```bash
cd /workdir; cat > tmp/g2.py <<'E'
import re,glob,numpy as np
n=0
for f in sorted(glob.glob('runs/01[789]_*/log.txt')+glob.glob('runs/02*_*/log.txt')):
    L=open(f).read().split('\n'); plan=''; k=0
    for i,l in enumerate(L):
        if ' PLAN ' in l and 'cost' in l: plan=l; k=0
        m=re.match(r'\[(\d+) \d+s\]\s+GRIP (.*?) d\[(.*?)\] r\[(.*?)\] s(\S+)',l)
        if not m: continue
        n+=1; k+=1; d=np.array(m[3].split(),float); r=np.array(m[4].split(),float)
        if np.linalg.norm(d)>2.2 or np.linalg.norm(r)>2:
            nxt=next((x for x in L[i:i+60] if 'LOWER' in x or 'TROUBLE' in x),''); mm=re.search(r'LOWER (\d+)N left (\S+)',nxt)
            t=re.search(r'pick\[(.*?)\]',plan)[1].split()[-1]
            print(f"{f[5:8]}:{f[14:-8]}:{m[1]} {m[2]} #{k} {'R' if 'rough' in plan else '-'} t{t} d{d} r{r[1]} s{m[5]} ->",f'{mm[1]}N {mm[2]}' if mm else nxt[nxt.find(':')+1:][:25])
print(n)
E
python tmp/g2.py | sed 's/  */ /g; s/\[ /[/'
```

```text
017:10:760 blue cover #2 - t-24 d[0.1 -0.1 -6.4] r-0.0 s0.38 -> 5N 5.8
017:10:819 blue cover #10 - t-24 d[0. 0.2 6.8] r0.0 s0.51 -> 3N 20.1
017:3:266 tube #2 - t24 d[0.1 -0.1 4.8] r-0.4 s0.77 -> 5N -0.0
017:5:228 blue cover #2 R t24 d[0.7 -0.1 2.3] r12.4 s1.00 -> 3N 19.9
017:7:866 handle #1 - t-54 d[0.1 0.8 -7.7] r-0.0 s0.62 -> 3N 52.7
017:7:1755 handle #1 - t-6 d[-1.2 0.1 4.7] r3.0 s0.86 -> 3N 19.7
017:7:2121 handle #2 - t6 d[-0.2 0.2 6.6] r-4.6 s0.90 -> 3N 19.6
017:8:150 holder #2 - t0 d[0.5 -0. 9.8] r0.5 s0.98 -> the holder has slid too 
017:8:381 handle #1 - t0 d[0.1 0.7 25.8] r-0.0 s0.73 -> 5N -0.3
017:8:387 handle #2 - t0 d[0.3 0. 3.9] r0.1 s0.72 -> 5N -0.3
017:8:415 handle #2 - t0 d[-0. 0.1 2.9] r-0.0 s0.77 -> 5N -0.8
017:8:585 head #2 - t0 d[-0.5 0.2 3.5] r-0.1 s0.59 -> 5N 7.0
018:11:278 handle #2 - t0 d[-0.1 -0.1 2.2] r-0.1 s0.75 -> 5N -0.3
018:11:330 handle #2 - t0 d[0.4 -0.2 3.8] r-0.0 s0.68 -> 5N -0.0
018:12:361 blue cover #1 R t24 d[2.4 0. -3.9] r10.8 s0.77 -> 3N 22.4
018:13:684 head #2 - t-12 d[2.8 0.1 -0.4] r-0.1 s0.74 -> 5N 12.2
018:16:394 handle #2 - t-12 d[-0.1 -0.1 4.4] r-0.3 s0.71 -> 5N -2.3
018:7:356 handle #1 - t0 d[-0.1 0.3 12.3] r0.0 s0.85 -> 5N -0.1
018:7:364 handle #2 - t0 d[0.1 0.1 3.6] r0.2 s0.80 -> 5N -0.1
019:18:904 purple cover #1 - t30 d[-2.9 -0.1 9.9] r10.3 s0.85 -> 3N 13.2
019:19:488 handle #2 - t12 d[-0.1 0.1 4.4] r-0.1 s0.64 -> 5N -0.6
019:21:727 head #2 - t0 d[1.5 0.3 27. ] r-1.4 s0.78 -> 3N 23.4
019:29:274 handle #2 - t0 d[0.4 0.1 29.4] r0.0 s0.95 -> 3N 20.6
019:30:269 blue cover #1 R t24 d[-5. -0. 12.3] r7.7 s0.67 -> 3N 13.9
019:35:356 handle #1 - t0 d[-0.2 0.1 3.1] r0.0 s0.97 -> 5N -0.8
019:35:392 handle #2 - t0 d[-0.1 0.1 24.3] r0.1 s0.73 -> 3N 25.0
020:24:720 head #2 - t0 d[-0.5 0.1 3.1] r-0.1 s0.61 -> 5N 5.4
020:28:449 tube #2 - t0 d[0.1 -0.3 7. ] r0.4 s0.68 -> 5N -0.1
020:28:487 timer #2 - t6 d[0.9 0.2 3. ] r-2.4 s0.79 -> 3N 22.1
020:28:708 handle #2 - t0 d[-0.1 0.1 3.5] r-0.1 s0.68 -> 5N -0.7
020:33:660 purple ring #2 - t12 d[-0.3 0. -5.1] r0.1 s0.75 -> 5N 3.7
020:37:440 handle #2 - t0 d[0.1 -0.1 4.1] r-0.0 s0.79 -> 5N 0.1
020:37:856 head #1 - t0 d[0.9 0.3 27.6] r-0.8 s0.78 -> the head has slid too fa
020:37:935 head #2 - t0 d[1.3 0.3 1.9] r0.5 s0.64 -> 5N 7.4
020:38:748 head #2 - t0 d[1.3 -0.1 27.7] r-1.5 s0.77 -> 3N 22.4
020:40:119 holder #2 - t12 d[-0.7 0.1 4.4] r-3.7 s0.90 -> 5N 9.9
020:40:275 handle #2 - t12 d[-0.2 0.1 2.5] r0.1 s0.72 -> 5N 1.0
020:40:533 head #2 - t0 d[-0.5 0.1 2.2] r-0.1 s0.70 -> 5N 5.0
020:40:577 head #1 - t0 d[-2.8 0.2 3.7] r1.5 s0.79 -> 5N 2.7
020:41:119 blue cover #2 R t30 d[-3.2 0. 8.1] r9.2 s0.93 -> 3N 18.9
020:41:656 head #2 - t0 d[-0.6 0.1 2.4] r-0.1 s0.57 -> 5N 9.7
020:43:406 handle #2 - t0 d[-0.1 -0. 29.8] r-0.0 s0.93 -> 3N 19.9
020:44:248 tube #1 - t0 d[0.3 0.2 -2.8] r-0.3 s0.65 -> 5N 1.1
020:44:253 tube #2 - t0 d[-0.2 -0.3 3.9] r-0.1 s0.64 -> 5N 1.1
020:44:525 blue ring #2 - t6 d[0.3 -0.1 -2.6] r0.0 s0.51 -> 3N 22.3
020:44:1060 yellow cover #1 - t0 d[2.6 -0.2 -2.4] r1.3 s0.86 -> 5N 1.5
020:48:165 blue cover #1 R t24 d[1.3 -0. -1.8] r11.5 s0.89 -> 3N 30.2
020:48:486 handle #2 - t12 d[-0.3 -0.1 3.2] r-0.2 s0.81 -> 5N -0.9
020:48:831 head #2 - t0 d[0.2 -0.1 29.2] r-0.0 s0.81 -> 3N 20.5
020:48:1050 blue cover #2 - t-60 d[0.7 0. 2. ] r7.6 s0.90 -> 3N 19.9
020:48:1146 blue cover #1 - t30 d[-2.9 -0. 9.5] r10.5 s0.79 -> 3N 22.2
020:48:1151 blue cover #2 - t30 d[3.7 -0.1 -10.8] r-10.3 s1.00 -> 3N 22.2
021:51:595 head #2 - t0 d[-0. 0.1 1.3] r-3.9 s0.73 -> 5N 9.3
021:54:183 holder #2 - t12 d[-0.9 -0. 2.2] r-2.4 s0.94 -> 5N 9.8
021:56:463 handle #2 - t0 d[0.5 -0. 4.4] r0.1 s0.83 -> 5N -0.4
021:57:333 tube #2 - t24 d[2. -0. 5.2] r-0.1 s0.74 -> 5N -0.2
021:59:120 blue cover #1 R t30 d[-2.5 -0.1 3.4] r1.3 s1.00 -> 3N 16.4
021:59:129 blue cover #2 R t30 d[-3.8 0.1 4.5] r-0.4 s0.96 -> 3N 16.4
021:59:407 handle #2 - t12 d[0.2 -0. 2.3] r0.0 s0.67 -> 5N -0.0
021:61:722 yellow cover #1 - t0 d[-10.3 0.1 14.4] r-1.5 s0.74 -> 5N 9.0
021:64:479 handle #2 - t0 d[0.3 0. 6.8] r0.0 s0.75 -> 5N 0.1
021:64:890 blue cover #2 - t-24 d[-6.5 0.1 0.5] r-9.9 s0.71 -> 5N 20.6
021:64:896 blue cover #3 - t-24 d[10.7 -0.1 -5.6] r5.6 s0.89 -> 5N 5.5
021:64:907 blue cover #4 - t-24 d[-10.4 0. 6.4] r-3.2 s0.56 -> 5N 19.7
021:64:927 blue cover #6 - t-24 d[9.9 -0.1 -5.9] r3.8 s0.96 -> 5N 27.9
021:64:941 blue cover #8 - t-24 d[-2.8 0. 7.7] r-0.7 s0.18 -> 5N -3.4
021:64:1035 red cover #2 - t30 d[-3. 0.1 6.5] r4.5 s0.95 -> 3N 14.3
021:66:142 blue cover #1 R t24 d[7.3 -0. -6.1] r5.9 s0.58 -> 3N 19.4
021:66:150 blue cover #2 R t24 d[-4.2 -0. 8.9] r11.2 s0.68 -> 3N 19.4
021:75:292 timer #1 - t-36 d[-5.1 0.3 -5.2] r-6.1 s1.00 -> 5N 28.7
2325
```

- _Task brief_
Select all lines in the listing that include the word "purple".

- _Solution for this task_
019:18:904 purple cover #1 - t30 d[-2.9 -0.1 9.9] r10.3 s0.85 -> 3N 13.2
020:33:660 purple ring #2 - t12 d[-0.3 0. -5.1] r0.1 s0.75 -> 5N 3.7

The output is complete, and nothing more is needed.